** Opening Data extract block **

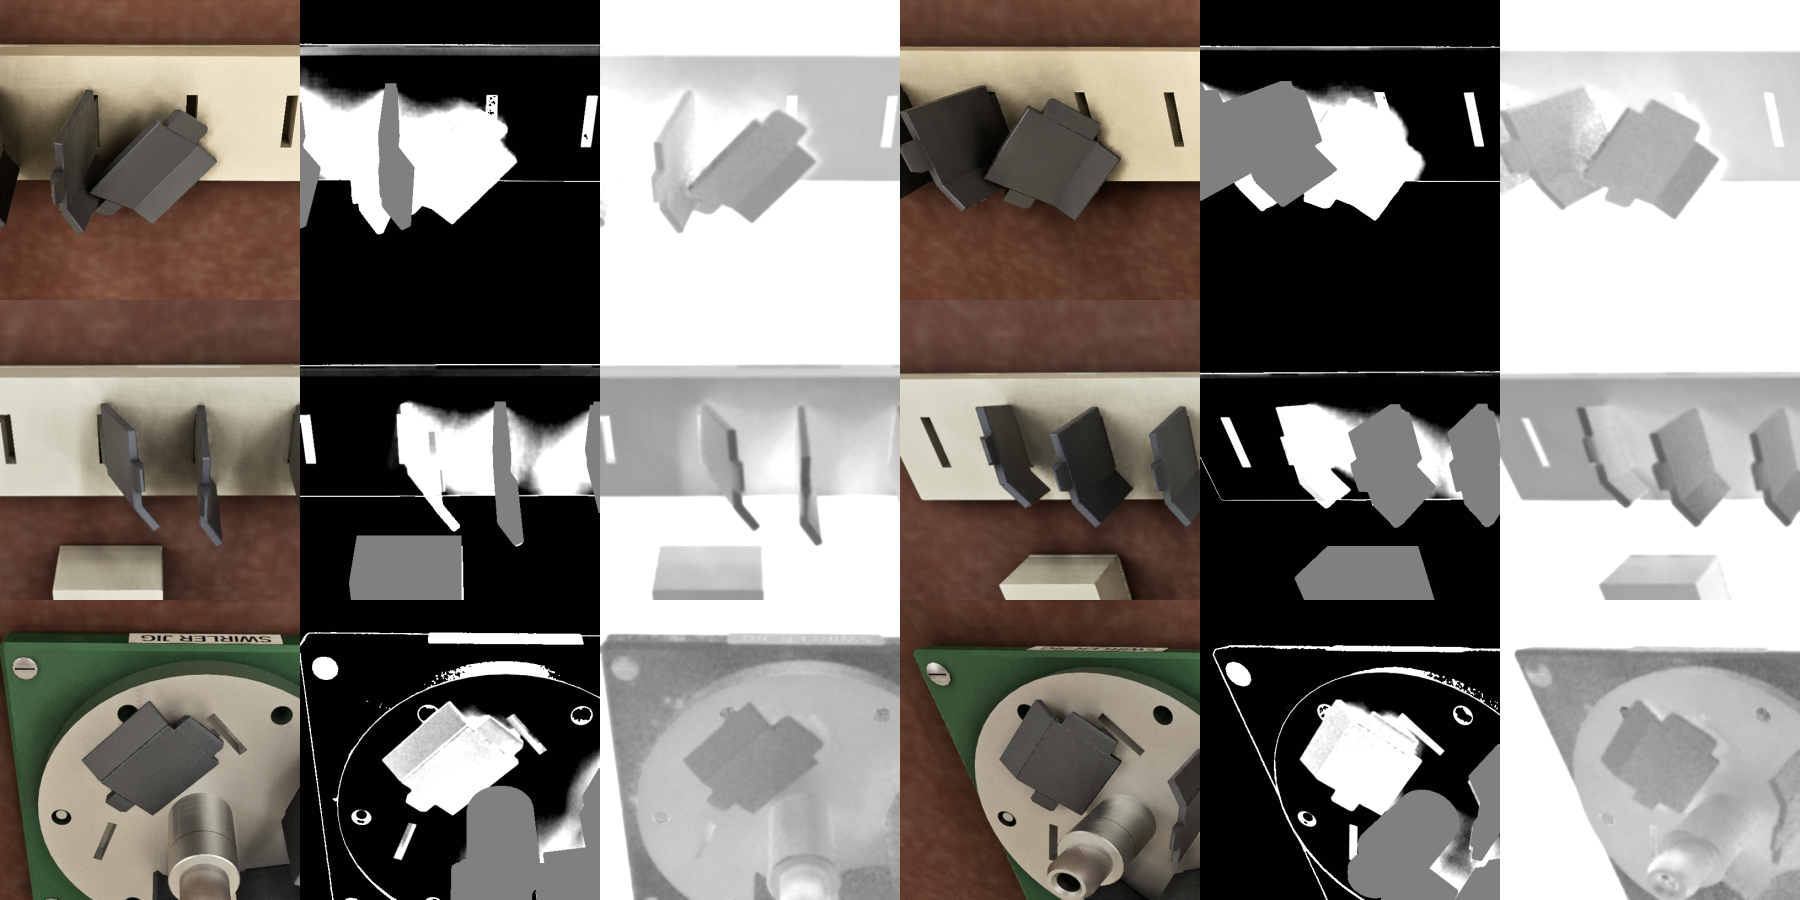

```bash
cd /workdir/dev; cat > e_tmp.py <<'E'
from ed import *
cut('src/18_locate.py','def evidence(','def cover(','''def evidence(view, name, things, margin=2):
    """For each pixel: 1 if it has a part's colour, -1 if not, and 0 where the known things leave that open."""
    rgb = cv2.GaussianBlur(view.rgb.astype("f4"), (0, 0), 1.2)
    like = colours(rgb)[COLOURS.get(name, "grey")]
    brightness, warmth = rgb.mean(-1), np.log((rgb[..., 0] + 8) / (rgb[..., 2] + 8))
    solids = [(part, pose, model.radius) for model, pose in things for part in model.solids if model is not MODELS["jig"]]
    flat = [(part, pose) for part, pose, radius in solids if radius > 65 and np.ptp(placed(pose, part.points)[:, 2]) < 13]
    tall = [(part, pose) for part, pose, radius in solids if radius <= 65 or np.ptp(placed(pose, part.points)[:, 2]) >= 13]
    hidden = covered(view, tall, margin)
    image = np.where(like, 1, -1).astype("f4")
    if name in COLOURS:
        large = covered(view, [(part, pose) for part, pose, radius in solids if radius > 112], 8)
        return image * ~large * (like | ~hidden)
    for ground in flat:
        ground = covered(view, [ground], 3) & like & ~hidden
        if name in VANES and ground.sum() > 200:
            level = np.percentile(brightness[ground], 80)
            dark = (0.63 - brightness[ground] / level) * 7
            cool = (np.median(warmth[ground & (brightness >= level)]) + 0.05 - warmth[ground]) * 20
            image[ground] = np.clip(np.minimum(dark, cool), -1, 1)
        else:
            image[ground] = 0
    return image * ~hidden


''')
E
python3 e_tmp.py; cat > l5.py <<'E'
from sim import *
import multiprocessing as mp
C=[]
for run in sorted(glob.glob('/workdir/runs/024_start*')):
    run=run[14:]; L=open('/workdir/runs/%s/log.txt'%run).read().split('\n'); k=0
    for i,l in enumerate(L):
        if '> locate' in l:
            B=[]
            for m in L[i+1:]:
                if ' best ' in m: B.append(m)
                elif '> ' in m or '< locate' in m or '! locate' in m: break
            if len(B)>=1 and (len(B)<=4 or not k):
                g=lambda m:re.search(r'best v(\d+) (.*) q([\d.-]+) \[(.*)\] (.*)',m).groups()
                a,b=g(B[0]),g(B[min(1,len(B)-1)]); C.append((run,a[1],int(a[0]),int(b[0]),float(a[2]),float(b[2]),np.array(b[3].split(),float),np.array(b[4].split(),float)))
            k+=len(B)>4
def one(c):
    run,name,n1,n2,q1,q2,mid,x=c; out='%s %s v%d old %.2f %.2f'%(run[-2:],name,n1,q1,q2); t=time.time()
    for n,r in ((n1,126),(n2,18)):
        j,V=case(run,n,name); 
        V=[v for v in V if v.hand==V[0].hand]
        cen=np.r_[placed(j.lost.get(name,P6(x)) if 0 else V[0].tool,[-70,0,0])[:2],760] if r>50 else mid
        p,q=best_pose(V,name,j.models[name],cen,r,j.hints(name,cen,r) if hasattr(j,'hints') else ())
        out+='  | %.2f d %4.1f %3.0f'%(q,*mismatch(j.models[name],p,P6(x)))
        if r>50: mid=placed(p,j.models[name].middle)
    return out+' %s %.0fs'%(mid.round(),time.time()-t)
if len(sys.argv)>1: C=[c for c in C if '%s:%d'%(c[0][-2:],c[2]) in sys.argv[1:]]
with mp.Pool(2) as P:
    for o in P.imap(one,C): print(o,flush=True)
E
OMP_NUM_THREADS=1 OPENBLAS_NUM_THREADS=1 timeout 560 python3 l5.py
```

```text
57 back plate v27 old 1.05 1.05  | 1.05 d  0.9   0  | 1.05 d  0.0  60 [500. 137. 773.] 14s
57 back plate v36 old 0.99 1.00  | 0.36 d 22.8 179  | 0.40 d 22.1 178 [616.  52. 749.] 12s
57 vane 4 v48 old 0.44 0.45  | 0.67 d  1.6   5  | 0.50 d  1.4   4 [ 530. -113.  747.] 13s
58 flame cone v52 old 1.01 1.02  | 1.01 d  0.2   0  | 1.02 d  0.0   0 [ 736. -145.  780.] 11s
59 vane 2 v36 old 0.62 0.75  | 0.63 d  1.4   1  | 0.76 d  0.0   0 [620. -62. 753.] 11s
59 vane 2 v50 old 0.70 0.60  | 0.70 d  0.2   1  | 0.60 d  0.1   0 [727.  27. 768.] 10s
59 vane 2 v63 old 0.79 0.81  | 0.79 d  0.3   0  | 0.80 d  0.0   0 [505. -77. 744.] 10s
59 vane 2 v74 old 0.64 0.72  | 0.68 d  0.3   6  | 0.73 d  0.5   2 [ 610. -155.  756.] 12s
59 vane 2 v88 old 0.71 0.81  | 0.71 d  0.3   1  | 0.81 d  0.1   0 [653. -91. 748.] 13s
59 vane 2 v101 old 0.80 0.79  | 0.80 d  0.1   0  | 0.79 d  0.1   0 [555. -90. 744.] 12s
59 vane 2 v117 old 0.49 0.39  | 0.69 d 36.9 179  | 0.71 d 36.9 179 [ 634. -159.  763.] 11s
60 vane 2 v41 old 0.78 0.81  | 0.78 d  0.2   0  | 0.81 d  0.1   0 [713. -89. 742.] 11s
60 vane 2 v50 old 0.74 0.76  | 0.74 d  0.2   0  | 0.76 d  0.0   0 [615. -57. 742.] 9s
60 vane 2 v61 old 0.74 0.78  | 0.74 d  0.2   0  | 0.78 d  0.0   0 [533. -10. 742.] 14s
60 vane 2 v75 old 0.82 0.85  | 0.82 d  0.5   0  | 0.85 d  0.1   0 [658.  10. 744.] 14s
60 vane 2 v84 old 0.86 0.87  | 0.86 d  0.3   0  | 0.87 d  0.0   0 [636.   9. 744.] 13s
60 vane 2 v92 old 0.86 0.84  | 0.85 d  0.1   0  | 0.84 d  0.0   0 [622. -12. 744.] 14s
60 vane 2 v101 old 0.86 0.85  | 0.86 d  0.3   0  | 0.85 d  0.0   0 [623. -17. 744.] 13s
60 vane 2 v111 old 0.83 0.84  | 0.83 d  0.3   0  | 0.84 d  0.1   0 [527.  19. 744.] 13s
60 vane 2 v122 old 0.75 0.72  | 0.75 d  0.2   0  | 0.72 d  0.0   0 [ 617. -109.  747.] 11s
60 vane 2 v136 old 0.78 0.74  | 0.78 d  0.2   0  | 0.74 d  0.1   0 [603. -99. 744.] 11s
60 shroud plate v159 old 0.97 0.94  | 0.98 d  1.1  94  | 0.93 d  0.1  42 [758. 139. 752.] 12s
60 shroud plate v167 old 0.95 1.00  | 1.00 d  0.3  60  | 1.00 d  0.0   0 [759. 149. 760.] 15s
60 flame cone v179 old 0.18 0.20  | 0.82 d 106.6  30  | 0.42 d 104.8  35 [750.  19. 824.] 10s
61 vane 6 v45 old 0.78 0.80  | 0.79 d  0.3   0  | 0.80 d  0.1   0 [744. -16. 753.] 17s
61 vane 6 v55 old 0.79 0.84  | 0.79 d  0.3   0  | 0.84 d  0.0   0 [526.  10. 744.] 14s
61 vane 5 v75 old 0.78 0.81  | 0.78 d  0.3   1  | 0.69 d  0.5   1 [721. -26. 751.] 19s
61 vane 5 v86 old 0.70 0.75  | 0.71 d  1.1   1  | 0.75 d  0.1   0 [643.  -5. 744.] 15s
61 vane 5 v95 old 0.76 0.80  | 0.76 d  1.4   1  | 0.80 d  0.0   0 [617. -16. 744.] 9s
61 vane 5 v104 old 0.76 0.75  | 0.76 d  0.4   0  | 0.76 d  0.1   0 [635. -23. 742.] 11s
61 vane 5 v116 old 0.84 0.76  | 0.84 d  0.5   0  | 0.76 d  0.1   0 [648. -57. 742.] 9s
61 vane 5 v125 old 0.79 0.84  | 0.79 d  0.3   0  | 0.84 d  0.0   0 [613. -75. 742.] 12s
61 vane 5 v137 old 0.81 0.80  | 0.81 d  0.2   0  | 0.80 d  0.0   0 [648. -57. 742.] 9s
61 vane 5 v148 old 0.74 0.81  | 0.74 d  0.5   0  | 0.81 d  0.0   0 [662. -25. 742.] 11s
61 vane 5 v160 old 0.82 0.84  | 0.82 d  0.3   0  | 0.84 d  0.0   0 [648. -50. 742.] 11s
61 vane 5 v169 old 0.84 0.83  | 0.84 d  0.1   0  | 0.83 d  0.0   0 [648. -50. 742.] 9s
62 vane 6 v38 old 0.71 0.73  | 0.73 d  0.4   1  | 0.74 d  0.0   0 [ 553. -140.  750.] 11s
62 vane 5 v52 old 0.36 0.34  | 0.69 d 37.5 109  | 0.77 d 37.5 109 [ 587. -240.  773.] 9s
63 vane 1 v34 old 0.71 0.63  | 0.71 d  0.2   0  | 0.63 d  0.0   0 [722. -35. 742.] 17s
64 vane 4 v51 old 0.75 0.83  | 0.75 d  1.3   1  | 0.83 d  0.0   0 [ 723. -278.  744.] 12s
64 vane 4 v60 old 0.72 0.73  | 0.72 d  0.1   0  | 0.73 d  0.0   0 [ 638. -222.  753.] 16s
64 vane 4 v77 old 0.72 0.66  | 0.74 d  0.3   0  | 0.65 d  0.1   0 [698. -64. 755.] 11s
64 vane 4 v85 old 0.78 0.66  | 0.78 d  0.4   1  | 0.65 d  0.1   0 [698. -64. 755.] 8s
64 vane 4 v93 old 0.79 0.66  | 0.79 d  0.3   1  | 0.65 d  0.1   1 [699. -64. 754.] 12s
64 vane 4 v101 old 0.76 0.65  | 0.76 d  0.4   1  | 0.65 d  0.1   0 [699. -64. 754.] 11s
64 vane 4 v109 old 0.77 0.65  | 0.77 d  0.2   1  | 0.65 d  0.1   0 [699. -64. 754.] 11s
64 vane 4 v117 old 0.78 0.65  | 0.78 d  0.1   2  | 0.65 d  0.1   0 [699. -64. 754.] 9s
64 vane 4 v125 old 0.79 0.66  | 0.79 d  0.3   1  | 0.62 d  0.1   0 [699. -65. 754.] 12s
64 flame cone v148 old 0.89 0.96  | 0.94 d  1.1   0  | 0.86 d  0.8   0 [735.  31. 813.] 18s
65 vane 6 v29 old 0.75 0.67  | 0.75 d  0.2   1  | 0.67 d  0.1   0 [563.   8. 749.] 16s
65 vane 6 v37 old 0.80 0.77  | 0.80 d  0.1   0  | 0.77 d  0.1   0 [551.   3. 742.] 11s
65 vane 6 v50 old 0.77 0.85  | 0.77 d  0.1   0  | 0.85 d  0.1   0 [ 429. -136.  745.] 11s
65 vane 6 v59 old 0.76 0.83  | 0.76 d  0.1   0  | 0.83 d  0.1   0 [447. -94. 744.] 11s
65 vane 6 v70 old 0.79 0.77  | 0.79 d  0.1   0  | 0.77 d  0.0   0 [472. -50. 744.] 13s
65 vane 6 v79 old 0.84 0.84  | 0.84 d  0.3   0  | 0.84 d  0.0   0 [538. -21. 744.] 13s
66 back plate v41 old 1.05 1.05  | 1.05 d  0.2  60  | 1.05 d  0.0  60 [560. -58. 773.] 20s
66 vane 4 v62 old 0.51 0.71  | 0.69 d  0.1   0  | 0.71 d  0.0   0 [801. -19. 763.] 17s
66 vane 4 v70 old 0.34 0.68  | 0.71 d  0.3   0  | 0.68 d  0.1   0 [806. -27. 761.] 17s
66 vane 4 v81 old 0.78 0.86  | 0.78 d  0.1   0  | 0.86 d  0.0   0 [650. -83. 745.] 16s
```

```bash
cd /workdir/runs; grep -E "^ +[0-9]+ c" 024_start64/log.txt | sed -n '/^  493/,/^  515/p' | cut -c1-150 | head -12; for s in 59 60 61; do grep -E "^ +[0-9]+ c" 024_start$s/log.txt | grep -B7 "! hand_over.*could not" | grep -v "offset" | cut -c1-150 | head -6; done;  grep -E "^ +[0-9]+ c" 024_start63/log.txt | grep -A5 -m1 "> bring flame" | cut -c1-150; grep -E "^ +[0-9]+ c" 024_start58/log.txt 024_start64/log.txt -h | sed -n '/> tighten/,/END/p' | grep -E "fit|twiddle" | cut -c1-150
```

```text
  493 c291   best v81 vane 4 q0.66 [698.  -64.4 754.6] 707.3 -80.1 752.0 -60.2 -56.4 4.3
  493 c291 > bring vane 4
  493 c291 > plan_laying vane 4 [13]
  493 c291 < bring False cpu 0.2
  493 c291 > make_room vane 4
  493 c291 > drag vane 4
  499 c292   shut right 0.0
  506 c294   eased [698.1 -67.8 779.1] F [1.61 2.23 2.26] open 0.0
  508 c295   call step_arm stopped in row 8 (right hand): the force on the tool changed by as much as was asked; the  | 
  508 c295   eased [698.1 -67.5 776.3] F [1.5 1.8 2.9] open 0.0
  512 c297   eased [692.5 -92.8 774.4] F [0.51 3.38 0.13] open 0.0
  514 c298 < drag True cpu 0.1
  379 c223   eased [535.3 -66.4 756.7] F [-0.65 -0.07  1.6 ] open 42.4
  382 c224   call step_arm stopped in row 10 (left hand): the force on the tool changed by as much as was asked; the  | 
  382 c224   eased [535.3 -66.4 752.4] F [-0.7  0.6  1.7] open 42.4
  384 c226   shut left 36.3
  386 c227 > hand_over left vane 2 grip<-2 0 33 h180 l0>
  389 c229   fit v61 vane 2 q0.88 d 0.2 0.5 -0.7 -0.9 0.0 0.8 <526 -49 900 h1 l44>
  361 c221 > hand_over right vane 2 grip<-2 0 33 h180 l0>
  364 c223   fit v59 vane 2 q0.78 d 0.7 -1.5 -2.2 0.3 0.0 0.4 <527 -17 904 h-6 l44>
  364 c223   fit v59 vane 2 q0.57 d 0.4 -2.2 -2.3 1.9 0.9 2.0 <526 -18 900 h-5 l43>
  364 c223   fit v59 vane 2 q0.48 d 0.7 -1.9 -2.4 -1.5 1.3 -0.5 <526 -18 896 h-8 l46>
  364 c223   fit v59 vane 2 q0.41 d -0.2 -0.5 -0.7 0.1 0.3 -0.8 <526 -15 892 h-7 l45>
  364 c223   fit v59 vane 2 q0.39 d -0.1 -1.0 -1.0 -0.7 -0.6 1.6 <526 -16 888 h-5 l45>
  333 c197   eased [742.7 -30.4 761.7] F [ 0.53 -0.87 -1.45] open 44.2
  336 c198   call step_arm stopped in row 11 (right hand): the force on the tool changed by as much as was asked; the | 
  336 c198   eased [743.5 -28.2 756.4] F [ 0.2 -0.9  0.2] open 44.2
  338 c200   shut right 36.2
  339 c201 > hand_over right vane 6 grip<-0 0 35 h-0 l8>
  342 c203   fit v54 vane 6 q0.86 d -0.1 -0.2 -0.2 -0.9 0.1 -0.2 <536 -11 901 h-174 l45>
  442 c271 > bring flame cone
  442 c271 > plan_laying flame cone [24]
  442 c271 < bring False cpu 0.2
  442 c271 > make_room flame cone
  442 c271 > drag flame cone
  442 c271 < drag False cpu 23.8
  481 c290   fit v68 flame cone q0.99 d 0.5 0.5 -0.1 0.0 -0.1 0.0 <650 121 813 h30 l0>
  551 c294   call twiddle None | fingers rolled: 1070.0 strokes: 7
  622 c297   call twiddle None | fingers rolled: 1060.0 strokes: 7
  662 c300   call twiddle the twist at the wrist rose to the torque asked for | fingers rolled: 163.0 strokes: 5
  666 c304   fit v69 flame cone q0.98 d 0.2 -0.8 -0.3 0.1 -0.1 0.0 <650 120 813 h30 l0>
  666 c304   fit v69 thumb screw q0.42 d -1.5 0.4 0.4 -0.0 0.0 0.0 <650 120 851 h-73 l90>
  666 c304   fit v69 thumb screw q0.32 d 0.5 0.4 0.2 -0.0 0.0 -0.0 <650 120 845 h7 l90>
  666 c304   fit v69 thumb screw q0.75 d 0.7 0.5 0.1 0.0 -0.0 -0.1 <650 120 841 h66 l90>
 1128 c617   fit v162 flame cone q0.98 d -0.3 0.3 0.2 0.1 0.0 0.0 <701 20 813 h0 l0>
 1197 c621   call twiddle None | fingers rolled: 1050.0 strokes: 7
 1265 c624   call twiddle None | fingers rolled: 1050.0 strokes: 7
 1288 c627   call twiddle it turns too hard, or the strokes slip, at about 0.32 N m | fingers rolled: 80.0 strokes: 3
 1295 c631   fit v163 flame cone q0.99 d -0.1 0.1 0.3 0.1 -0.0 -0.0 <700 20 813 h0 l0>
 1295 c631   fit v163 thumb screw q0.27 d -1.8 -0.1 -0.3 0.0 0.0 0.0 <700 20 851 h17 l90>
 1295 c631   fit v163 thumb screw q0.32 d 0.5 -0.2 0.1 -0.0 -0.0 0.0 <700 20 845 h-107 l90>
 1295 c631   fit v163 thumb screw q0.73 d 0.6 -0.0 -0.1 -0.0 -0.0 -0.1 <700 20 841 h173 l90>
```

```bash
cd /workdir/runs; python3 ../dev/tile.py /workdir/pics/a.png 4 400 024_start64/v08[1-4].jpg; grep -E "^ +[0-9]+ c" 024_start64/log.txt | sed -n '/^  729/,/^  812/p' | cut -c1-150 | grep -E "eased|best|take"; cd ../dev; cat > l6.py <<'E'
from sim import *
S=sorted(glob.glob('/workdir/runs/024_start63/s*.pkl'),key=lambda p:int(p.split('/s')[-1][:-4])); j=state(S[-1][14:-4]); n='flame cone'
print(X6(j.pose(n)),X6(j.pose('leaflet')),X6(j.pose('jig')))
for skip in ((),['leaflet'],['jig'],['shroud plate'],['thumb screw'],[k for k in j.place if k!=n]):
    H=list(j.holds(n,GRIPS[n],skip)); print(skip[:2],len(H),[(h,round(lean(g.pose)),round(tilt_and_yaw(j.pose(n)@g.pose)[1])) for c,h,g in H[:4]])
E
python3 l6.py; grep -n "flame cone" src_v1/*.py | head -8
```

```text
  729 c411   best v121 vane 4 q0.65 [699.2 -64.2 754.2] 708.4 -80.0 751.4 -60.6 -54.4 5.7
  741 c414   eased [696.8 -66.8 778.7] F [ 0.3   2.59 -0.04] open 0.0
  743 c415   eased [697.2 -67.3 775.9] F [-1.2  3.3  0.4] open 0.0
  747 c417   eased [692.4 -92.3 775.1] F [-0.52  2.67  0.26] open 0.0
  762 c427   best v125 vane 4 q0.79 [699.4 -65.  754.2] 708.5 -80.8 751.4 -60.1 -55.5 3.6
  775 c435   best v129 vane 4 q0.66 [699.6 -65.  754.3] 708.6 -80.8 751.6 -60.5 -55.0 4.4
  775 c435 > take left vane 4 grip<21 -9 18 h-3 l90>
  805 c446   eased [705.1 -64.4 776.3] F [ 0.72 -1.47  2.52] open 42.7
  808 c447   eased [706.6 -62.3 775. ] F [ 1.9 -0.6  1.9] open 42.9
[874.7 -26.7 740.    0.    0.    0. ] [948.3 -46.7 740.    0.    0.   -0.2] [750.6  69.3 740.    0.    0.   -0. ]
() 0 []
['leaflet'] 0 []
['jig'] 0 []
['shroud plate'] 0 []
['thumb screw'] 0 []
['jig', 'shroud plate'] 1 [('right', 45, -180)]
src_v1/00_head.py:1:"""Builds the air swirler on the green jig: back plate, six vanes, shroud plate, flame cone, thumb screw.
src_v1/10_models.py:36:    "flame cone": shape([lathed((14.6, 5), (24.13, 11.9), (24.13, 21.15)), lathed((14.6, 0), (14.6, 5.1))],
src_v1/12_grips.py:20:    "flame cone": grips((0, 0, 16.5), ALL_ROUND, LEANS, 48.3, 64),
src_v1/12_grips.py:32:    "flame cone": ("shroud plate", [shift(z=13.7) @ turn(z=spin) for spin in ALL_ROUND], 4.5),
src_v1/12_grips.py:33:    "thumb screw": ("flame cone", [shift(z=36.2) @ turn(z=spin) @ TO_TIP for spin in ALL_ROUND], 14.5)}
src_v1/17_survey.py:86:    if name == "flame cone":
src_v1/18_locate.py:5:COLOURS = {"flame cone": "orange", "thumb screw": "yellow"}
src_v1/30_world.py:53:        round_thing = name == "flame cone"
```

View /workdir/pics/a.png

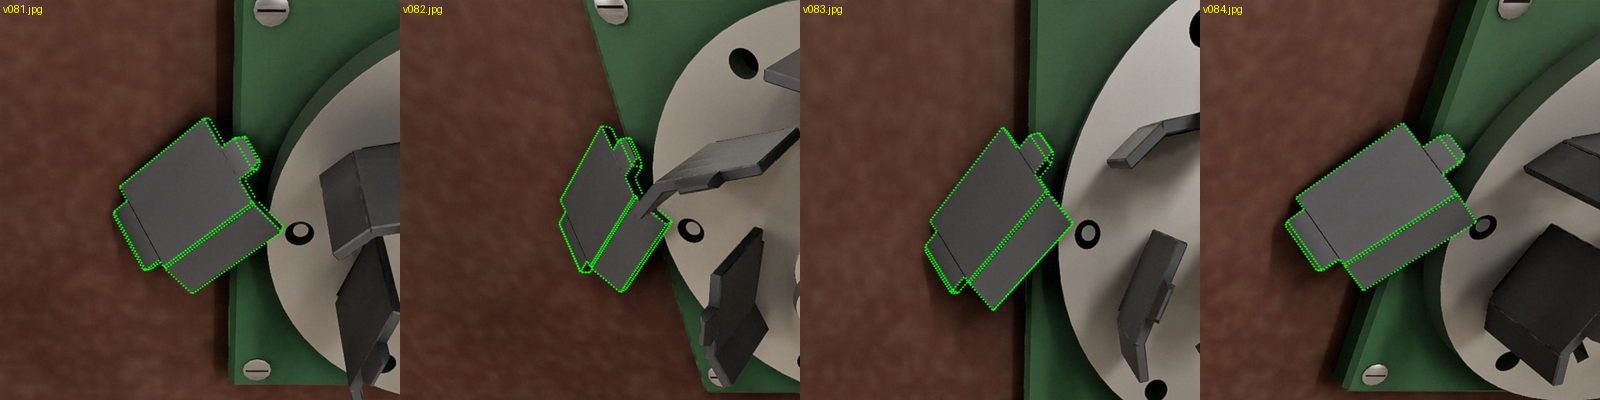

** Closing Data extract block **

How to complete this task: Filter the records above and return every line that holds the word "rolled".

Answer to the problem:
  551 c294   call twiddle None | fingers rolled: 1070.0 strokes: 7
  622 c297   call twiddle None | fingers rolled: 1060.0 strokes: 7
  662 c300   call twiddle the twist at the wrist rose to the torque asked for | fingers rolled: 163.0 strokes: 5
 1197 c621   call twiddle None | fingers rolled: 1050.0 strokes: 7
 1265 c624   call twiddle None | fingers rolled: 1050.0 strokes: 7
 1288 c627   call twiddle it turns too hard, or the strokes slip, at about 0.32 N m | fingers rolled: 80.0 strokes: 3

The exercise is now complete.